Toxic Tort and Product Liability Quarterly
Preemption
Sixth Circuit Rules that Clean Air Act Does Not Preempt State Tort Claims
In a decision that may leave facilities open to private tort liability despite compliance with federal Clean Air Act (CAA) requirements, the U.S. Court of Appeals for the Sixth Circuit concluded that the CAA does not preempt state tort claims. See Merrick v. Diageo Americas Supply Inc., Case No. 14-6198 (6th Cir. Nov. 2, 2015).
The Sixth Circuit held that the states’ rights saving clause in the CAA “expressly preserves the state common law standards on which plaintiffs sue.” Id. at 6. The court also noted that its conclusion was consistent with the CAA’s legislative history, which “indicates that it was not Congress’s purpose to preempt state common law claims.” Id. at 8.
The Sixth Circuit’s decision was consistent with those from similar cases in the Second and Third Circuits but differed with the Fourth Circuit's ruling in North Carolina ex rel. Cooper v. Tenn. Valley Auth., 615 F.3d 291 (4th Cir. 2010). In that case, the Fourth Circuit held that the CAA preempts state common law claims. According to the Sixth Circuit here, the North Carolina decision is distinguishable because it involved claims brought under state common law in a state other than the state that was the source of the emissions. The Sixth Circuit also reasoned that its decision was not inconsistent with the Supreme Court’s ruling in American Electric Power Co. v. Connecticut, 564 U.S. 410 (2011), in which the U.S. Supreme Court held that the CAA displaces federal common law. The Sixth Circuit noted “the Clean Air Act expressly reserves for the states—including state courts—the right to prescribe requirements more stringent than those set under the Clean Air Act . . . [whereas it] does not grant federal courts any similar authority.” Merrick at 11.
Class Actions
Iowa Trial Court Certifies Class of 4,000 Residents in Corn Mill Nuisance Suit
In a victory for toxic tort class action plaintiffs, an Iowa trial court certified a class covering approximately 4,000 residents who alleged property damages due to air emissions from a nearby corn milling plant. See Freeman v. Grain Processing Corporation, No. LACV021232 (Muscatine Cty. Dist.. Ct. Oct. 28, 2015).

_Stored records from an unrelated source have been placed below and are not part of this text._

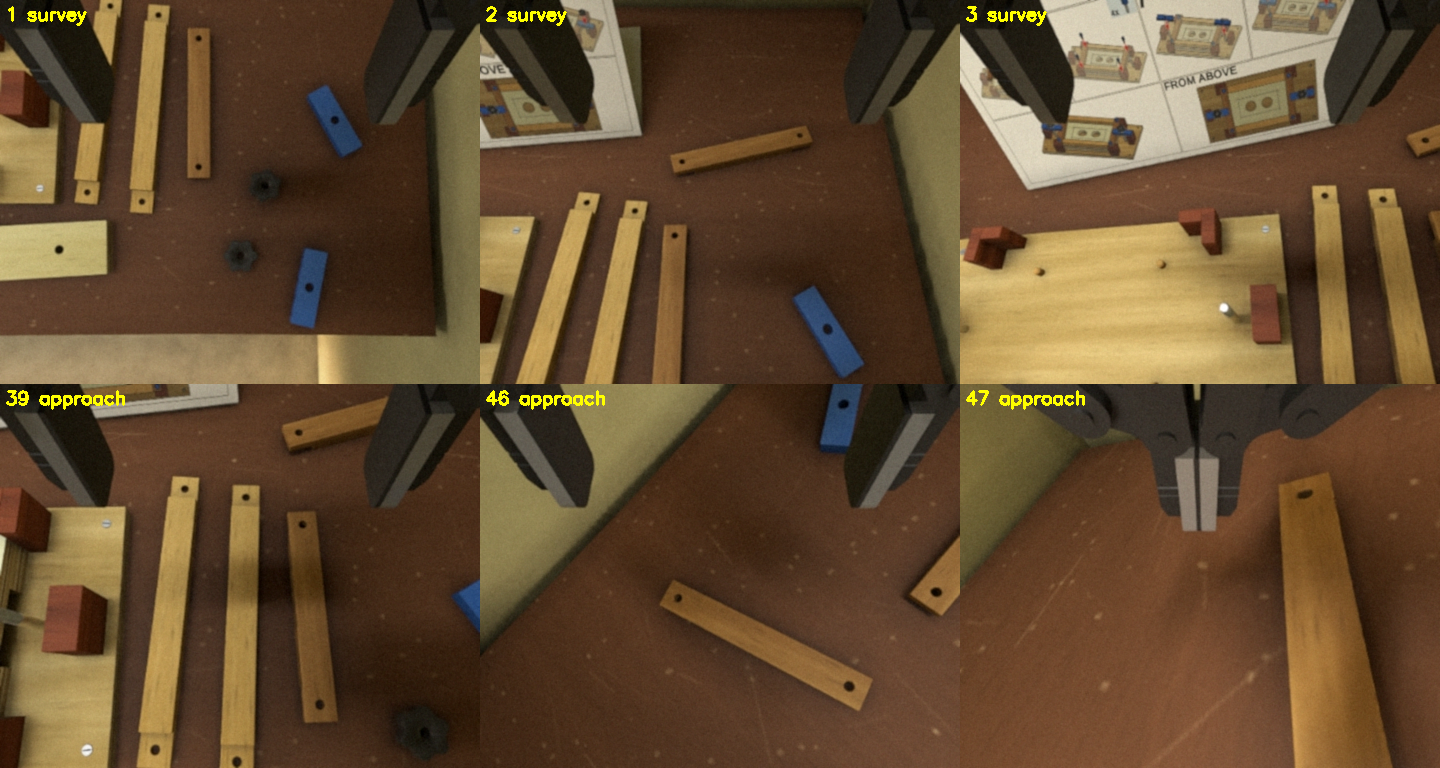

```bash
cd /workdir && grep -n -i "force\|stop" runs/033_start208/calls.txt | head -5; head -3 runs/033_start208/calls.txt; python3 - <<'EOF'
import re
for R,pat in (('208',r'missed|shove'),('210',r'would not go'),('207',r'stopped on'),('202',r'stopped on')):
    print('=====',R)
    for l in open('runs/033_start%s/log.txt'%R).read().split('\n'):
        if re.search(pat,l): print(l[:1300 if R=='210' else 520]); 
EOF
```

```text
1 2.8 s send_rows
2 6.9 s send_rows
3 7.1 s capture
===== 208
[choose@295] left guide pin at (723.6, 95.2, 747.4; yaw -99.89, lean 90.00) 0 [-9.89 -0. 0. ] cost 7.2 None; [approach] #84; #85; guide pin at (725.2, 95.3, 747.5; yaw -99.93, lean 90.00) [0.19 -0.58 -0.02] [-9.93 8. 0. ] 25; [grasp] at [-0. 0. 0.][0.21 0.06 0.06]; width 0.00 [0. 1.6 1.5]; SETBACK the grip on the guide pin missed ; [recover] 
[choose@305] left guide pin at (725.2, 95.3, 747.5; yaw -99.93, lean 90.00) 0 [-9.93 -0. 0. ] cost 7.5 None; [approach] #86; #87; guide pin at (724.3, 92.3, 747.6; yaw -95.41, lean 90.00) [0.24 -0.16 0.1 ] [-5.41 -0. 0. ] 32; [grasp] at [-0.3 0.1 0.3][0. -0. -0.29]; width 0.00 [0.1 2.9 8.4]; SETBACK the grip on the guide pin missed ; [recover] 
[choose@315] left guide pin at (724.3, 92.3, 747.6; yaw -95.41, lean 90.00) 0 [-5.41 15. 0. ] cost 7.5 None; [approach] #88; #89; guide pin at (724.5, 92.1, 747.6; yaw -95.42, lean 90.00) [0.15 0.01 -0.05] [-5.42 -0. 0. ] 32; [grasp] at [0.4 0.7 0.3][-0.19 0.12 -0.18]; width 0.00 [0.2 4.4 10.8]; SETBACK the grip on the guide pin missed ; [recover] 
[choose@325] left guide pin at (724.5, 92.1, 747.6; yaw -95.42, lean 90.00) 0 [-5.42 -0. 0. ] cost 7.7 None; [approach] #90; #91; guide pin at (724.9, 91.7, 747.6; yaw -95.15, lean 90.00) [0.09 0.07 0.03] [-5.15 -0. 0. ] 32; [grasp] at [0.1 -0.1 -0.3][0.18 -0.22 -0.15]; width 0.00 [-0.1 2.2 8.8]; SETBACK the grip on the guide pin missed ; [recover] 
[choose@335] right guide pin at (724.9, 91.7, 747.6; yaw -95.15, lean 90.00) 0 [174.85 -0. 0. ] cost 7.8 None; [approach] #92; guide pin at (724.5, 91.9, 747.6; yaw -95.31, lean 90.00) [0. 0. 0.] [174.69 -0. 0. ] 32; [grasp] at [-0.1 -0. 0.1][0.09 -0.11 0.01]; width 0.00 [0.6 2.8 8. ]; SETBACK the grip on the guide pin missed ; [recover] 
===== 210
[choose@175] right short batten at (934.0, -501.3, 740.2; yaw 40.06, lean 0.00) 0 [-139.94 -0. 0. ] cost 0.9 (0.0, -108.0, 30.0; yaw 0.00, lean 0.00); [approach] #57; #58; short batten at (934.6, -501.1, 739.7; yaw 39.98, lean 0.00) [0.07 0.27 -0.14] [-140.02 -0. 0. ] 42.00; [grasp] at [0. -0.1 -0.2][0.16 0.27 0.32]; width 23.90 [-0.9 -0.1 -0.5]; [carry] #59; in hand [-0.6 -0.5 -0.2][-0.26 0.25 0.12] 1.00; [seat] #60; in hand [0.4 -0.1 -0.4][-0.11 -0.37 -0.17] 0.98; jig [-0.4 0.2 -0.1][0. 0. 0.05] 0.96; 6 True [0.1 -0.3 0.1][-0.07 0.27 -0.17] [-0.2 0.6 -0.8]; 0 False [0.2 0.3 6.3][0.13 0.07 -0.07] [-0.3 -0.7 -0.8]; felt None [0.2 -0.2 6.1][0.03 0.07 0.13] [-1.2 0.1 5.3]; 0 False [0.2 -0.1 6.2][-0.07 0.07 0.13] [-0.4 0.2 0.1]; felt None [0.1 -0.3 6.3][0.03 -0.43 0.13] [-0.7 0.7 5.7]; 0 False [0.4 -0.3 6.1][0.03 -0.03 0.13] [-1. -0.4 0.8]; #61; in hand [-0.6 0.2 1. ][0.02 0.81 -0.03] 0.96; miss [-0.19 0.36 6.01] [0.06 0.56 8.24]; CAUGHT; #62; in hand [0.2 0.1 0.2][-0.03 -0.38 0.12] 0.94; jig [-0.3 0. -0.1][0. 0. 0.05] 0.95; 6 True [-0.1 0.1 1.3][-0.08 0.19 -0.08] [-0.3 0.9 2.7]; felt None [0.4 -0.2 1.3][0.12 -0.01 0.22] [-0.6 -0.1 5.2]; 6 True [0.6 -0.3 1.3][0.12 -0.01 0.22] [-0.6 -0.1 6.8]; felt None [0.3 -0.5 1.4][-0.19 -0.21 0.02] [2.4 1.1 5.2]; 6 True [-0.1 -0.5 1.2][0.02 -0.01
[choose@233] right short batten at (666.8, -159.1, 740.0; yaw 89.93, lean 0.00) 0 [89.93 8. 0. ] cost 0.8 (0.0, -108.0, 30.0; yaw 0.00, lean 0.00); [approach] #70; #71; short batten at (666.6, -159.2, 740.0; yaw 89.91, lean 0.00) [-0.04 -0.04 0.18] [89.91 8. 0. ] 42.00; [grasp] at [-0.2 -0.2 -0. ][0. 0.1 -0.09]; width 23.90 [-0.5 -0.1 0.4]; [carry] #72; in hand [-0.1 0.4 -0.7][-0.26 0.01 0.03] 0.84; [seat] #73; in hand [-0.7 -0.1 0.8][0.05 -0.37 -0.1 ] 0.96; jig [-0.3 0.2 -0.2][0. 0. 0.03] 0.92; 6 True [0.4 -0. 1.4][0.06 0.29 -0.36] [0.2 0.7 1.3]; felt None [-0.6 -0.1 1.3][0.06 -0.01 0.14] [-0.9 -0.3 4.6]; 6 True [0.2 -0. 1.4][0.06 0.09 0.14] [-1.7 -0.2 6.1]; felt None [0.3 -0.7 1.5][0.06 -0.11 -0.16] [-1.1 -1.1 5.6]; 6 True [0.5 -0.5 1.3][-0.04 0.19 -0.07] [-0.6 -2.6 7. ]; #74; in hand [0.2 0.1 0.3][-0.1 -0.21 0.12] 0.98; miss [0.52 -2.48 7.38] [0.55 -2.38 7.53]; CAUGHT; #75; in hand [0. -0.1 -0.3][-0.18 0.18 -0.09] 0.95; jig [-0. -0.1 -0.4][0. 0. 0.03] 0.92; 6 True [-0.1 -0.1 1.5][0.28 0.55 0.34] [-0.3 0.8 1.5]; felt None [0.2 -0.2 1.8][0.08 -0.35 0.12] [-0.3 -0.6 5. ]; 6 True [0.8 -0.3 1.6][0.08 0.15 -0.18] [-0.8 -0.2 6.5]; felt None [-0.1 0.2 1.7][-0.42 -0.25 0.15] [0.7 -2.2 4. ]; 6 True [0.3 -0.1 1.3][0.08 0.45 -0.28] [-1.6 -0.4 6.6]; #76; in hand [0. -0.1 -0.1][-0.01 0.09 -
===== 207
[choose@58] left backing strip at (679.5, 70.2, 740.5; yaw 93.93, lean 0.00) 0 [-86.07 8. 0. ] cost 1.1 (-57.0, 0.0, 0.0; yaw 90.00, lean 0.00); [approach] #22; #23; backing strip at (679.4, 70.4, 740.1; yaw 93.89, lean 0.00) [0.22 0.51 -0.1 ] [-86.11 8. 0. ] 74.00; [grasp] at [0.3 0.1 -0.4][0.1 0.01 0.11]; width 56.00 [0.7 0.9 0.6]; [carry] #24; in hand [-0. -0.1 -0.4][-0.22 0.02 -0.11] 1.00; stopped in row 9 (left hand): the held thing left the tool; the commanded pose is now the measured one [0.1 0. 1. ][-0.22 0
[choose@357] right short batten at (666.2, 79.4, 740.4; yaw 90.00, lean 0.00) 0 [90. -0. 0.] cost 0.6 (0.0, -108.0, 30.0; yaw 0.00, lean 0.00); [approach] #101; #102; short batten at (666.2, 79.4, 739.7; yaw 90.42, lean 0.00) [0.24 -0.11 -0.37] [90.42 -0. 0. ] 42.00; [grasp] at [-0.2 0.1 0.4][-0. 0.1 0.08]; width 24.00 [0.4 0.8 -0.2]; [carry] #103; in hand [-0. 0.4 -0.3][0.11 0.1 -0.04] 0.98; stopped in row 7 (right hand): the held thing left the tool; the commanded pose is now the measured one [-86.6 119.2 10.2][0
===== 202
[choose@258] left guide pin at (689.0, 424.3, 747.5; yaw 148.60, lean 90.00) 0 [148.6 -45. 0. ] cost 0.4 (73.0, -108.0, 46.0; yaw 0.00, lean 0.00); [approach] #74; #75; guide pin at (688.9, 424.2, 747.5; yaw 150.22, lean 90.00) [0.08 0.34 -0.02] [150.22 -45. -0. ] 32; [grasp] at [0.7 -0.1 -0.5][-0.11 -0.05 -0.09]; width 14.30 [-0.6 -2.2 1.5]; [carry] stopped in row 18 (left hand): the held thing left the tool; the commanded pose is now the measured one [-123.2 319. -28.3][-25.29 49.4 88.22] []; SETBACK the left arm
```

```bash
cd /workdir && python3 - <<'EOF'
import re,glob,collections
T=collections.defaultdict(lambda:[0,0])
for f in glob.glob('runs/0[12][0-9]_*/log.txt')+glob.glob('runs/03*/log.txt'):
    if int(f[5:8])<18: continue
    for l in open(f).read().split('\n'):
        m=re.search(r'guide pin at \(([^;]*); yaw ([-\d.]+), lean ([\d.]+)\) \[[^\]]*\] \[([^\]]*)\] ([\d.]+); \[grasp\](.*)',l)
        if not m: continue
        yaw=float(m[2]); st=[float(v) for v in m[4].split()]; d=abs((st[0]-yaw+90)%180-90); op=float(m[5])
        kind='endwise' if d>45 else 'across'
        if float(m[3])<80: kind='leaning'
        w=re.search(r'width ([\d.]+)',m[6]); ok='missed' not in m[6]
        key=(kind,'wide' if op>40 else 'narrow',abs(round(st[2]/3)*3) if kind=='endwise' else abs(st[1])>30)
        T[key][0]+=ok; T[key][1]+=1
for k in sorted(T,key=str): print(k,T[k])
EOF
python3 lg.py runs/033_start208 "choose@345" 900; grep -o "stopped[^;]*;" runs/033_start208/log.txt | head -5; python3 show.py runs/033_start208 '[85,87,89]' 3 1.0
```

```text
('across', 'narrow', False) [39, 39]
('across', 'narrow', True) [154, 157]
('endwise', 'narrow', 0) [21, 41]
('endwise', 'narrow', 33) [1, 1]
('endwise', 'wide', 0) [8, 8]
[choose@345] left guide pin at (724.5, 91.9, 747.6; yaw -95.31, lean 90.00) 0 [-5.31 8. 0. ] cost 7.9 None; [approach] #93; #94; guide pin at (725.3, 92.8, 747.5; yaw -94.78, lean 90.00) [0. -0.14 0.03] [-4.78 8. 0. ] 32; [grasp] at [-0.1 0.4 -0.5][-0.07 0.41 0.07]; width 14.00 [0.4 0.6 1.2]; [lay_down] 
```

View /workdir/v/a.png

Following a 2014 decision in which the Iowa Supreme Court found the federal Clean Air Act does not preempt state common law claims, Plaintiffs filed a Motion for Class Certification, seeking to certify a class of residents who lived within 1.5 miles of Defendant’s facility and who alleged lost-use-and-enjoyment damages attributable to emissions from Defendant’s operations. The Court granted Plaintiffs' motion finding that they had met the requirements necessary to certify a class in Iowa.
Specifically, the Court found the class to be sufficiently numerous, with approximately 4,000 members. It found that the Defendant’s conduct raised common issues of fact and law, such as whether the Defendant employed antiquated pollution control technology and whether Defendant knew that it was creating a nuisance to the community.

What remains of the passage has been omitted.